Roma, 1 ott. (AdnKronos Salute) – Presidi di pubblica sicurezza negli ospedali, e personale dedicato all’accoglienza dei cittadini. A chiederlo è il presidente della Federazione nazionale degli Ordini dei Medici, Filippo Anelli, all’indomani del grave episodio di violenza ai danni di alcuni medici e infermieri dell’Ospedale Loreto Mare di Napoli. Un paziente in attesa ha aggredito un medico e alcuni infermieri, inveendo poi contro il primario che era intervenuto per difenderli e minacciandolo di aspettarlo fuori dall’ospedale per accoltellarlo.
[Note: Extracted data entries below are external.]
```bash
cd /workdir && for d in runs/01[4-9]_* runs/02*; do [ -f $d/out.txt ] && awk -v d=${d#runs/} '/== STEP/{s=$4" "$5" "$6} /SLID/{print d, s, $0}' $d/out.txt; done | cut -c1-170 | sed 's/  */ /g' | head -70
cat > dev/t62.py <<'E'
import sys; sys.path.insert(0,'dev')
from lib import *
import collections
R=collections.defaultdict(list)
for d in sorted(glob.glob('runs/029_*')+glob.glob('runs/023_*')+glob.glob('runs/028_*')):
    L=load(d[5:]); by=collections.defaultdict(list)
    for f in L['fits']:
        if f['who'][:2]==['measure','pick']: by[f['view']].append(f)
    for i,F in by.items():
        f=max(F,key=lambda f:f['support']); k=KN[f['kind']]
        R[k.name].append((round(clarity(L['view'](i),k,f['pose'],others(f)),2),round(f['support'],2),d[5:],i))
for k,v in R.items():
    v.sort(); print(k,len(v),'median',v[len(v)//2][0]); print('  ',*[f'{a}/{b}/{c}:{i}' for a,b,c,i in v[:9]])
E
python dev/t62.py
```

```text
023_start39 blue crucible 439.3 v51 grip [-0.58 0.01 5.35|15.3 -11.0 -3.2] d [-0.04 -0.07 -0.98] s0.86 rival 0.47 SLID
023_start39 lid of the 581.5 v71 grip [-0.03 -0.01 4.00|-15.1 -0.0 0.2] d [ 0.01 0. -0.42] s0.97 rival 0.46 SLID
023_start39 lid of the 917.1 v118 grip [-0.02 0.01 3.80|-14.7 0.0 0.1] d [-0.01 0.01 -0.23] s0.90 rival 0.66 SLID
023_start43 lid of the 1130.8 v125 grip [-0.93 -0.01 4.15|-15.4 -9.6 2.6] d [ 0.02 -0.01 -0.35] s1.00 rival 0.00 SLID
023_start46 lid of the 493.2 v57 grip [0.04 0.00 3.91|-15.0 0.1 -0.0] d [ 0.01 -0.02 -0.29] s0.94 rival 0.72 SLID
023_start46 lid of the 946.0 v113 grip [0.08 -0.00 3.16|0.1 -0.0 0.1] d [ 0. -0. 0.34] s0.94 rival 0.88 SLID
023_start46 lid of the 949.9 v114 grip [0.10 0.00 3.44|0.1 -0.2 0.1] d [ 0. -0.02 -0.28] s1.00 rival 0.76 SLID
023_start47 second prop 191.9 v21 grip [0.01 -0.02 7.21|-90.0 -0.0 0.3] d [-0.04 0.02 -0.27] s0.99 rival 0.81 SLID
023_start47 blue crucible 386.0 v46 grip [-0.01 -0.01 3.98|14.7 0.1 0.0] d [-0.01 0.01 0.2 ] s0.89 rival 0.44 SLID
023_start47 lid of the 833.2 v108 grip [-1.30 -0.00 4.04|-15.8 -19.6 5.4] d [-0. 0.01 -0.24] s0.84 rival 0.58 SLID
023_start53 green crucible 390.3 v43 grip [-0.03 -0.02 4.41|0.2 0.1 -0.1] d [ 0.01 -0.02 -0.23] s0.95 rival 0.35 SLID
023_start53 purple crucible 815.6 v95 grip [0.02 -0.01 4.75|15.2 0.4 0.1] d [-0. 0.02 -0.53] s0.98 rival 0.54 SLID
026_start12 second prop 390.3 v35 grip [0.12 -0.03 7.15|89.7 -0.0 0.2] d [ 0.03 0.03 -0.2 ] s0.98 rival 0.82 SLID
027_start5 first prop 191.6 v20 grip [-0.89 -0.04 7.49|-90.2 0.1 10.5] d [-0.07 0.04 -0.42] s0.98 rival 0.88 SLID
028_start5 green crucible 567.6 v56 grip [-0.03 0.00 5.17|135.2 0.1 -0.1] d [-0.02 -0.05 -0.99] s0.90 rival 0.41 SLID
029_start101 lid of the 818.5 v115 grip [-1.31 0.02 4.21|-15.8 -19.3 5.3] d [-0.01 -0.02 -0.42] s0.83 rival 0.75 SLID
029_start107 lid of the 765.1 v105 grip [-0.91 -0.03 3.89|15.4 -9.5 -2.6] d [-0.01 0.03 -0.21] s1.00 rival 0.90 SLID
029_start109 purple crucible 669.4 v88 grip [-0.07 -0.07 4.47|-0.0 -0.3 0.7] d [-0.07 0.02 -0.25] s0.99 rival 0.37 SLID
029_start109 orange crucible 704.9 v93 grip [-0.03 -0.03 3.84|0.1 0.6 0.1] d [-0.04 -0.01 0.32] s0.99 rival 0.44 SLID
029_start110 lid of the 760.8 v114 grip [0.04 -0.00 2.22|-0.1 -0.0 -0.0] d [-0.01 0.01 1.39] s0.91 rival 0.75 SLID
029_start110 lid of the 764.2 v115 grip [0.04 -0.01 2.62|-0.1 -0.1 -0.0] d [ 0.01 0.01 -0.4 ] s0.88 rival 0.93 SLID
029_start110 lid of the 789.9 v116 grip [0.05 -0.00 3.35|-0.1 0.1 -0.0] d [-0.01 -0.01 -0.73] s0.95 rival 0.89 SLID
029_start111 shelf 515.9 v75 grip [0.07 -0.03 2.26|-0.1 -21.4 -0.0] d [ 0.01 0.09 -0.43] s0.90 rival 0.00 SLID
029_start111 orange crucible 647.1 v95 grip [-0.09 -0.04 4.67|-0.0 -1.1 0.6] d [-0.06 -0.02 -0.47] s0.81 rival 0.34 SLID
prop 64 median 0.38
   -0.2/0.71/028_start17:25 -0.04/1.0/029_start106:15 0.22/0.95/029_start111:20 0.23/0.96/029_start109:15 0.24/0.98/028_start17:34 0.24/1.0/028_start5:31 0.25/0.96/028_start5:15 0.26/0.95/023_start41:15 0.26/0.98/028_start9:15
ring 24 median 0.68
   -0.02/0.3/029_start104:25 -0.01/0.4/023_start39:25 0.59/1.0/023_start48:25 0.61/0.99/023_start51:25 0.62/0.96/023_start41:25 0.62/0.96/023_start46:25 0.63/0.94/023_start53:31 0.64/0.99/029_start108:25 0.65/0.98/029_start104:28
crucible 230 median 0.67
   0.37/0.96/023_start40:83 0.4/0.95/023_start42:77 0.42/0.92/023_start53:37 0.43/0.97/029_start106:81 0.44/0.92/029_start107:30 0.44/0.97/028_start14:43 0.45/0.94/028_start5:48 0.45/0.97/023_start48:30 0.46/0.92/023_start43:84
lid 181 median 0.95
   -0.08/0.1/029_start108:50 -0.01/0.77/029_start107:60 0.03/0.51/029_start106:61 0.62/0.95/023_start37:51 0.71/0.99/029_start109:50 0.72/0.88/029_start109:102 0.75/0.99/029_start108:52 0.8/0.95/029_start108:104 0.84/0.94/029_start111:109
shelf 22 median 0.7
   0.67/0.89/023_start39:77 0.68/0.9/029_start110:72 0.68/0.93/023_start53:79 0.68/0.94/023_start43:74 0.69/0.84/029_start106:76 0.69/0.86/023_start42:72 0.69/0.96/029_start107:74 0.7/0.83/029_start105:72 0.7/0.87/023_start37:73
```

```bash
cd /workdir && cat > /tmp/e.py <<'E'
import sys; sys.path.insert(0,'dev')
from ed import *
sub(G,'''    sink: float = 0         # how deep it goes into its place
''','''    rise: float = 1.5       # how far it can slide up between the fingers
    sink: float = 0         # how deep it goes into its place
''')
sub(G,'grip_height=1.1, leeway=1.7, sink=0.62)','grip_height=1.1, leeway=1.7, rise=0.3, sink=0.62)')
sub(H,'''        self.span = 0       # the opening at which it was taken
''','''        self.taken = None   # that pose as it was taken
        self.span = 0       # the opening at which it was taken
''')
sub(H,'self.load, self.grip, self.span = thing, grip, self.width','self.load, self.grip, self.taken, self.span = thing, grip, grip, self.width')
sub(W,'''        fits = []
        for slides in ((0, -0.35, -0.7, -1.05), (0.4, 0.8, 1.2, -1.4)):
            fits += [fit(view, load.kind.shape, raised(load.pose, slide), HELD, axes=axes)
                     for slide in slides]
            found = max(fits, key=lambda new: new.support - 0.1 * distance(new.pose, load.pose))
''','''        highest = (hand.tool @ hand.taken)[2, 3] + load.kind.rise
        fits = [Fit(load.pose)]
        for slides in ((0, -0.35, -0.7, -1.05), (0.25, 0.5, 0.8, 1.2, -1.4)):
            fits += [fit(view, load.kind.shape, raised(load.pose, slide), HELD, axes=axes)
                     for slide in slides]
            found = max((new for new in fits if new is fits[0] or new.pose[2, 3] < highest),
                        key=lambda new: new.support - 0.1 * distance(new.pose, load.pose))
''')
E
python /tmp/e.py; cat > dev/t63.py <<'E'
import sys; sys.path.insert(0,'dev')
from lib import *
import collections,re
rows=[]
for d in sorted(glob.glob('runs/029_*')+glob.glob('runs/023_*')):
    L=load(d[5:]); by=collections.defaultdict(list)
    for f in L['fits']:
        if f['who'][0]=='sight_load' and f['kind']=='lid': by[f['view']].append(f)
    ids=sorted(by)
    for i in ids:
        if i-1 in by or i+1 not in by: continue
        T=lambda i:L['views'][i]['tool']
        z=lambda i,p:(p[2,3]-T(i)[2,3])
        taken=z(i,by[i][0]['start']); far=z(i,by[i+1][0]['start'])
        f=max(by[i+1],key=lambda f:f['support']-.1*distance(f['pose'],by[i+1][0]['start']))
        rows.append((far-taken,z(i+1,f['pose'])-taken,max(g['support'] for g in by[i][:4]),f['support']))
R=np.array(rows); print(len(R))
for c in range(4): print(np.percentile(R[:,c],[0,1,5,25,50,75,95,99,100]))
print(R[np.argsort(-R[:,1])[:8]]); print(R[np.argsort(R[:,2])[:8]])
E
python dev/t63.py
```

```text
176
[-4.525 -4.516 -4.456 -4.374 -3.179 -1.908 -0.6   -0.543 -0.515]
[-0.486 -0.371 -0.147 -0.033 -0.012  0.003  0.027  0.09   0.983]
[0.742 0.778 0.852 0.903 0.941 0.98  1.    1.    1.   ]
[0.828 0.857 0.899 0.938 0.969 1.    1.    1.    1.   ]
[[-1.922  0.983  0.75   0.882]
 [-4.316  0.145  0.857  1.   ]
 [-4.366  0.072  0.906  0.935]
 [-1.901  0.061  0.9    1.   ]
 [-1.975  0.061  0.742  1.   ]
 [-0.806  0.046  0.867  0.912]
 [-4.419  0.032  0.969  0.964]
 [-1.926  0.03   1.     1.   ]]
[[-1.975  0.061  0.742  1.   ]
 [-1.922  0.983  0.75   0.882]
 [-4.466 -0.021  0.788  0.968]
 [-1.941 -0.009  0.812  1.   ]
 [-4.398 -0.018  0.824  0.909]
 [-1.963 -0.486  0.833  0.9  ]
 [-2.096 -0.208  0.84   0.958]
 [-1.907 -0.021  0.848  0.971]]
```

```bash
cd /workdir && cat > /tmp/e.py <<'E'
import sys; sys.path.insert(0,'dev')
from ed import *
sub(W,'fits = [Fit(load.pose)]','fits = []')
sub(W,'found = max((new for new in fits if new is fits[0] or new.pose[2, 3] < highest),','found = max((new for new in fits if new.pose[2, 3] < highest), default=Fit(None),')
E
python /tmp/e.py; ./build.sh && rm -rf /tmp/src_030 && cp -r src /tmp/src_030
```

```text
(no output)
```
“Siamo vicini al primario dell’ospedale Loreto Mare, aggredito e minacciato da un paziente, e agli altri professionisti strattonati e schiaffeggiati, alla collega insultata poche ore prima all’Ospedale del Mare oltre che a tutto l’Ordine dei medici di Napoli. Ma la solidarietà non basta più”, dice Anelli, chiedendo la procedibilità d’ufficio per questi reati. “Occorre una forte presa d’atto e assunzione di responsabilità da parte della politica, che deve tutelare in ogni maniera la sicurezza e la vita di tutti coloro che garantiscono il diritto alla salute dei cittadini”. Si tratta, secondo quanto denuncia l’associazione ‘Nessuno tocchi Ippocrate’, dell’ottantaquattresima aggressione contro un operatore sanitario avvenuta nella provincia dall’inizio dell’anno. Poche ore prima, una donna medico di un altro ospedale napoletano era stata aggredita da una paziente.

“Finalmente, dopo un anno d’attesa, il Senato ha approvato il Disegno di legge 867, che contiene ‘Disposizioni in materia di sicurezza per gli esercenti le professioni sanitarie nell’esercizio delle loro funzioni’ – continua Anelli – Ora ci aspettiamo che il provvedimento sia rapidamente approvato anche alla Camera: sarebbe un primo segnale forte della volontà politica di arginare l’escalation di violenza contro medici e infermieri”. (segue)

“Alla politica e al Governo chiediamo che tutte le strutture siano messe in sicurezza, che nei pronto soccorso, soprattutto quelli più affollati, sia presente un nucleo di polizia, un presidio di pubblica sicurezza – aggiunge ancora – Ma soprattutto chiediamo che vi siano delle figure appositamente formate per l’accoglienza dei cittadini, per spiegare loro quello che sta avvenendo al di là, nelle sale di pronto soccorso, nelle sale dei codici rossi, in modo tale che i parenti in attesa abbiano coscienza di quello che i medici stanno facendo”.

“Questo grave episodio, nel quale il paziente ha minacciato il medico di tornare per dargli 28 coltellate, ci insegna infine che è assolutamente necessario introdurre la procedibilità d’ufficio per questi reati – aggiunge ancora – Troppo spesso infatti i colleghi non denunciano proprio per paura di ritorsioni peggiori dell’aggressione stessa”.

“Rinnoviamo dunque la richiesta di un incontro, su questo tema, al ministro Speranza – sottolinea Anelli – Abbiamo ancora negli occhi la scalinata dell’ospedale Vecchio Pellegrini ferita dai fori di proiettile; abbiamo nelle orecchie le grida di aiuto dei colleghi che chiedono solo di uscire, la sera, per recarsi a svolgere il loro dovere senza la paura di non rivedere più i propri cari. L’ospedale, la sede di guardia medica, l’ambulatorio non è, non può essere un fronte di guerra. Il nemico – conclude – è la malattia, non il medico”.